Psychiatric Genetics is the first book to focus on clinical applications of genetics in psychiatry. It covers issues involved in genetic counseling, the interpretation of familial and genetic information for clinical use, information regarding risks associated with specific psychiatric disorders, and the uses of genetic testing. Written explicitly for practitioners, it offers a clinically relevant resource to help readers interpret the often bewildering flood of information about genetics and to facilitate responding to patients requests to predict the risk of recurrence of psychiatric illness or provide information about reproductive and pregnancy-related issues.
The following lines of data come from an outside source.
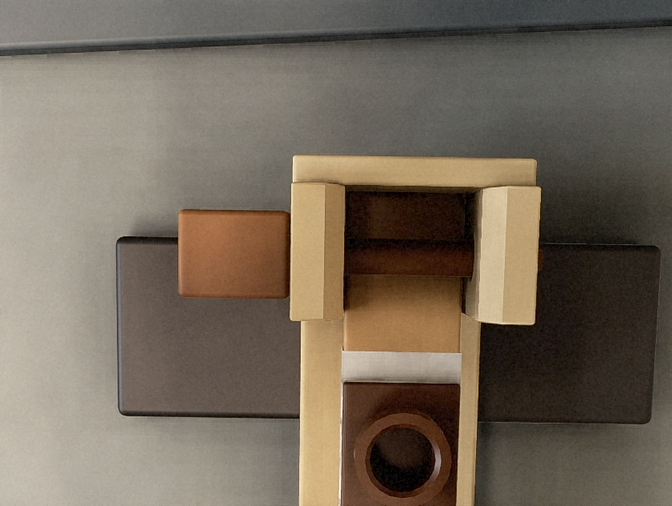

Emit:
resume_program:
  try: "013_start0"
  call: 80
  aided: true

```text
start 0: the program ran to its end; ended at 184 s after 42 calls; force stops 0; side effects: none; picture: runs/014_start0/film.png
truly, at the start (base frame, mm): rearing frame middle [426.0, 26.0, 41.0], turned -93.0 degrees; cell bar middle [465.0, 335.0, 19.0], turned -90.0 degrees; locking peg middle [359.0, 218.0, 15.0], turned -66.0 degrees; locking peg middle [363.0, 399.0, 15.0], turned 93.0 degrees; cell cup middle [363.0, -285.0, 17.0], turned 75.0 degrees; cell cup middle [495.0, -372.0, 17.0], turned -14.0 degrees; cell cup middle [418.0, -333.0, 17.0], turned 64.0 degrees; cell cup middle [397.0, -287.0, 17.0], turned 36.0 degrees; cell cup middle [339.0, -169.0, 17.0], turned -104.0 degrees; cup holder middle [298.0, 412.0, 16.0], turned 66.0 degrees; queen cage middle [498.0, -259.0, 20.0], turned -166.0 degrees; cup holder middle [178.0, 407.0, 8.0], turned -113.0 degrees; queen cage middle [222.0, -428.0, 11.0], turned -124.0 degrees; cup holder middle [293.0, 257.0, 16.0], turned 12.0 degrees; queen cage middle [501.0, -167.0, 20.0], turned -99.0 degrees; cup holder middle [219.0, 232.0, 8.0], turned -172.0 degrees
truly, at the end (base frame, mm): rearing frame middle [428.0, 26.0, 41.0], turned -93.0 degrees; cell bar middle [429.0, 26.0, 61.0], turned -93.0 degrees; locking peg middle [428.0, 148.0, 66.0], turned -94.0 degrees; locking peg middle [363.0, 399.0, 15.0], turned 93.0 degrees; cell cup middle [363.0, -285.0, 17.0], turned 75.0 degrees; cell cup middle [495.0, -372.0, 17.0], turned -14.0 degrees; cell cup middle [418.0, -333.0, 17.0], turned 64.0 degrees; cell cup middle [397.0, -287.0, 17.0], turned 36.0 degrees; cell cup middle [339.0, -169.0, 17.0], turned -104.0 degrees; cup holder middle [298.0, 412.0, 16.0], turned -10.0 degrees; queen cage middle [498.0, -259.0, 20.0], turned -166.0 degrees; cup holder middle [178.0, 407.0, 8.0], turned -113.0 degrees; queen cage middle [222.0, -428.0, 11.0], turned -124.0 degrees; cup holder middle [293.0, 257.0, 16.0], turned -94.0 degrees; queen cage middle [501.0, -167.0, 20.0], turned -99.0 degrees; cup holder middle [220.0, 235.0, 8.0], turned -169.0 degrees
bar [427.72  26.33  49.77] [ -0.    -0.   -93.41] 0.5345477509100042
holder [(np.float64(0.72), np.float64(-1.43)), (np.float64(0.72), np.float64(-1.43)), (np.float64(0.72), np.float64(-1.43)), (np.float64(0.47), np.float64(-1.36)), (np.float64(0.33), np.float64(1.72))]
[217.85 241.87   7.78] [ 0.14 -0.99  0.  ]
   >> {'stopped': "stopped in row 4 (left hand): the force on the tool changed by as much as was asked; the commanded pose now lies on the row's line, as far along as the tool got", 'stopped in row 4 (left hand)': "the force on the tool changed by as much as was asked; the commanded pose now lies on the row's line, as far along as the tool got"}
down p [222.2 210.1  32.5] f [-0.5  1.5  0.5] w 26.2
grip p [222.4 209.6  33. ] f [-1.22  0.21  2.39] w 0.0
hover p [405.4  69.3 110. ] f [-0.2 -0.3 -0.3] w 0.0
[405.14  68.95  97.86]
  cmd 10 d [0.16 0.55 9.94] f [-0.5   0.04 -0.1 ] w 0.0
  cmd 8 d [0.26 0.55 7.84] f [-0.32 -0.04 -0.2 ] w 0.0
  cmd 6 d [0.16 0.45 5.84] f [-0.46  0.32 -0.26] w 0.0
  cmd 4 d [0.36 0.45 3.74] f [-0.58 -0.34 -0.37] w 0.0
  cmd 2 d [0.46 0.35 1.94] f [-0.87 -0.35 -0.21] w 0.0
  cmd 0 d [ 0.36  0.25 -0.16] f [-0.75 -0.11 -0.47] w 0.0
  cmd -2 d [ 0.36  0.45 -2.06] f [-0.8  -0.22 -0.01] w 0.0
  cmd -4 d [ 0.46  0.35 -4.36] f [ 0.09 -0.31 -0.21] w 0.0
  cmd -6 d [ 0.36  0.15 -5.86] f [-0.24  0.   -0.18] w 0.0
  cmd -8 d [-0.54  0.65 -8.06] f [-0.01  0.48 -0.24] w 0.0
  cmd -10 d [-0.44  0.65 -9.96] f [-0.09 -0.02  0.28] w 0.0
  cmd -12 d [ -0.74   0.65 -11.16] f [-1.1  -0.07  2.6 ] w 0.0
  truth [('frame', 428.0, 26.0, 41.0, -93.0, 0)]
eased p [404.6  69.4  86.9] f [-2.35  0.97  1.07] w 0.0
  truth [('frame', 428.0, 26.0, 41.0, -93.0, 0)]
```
The book first presents a framework for understanding and critically evaluating psychiatric genetic research literature, then provides guidelines for genetic counseling. Subsequent chapters summarize genetic aspects of major psychiatric conditions from childhood-onset disorders through psychotic, mood, and anxiety disorders to dementia as well as neuropsychiatric manifestations of other genetic disorders. Risk/benefit considerations related to medication use during pregnancy are then presented. Coverage of ethical, legal, and social implications illustrates the dilemmas that arise with advances in genetic research. Whether used as a clinical guide, reference, or ancillary text, Psychiatric Genetics provides the most up-to-date source on the impact of this growing field on everyday psychiatric practice.
About the Author
Jordan W. Smoller, M.D., Sc.D., is Associate Professor of Psychiatry at Harvard Medical School; Associate Professor in the Department of Epidemiology at the Harvard School of Public Health; Assistant Vice Chair of the Department of Psychiatry at Massachusetts General Hospital; Director of the Psychiatric Genetics Program in Mood and Anxiety Disorders in the Department of Psychiatry; co-Director of the Genetics and Genomics Unit of the Massachusetts General Hospital Clinical Research Program; and a faculty member in the Center for Human Genetic Research at Massachusetts General Hospital in Boston, Massachusetts.
Beth Rosen Sheidley, M.S., CGC, is Associate Professor of the Practice and Co-Director of Research and Professional Development in the Genetic Counseling Program in the Department of Biology at Brandeis University in Waltham, Massachusetts; and Genetic Counselor in the Division of Genetics and Metabolism at Tufts-New England Medical Center, Floating Hospital for Children, in Boston, Massachusetts.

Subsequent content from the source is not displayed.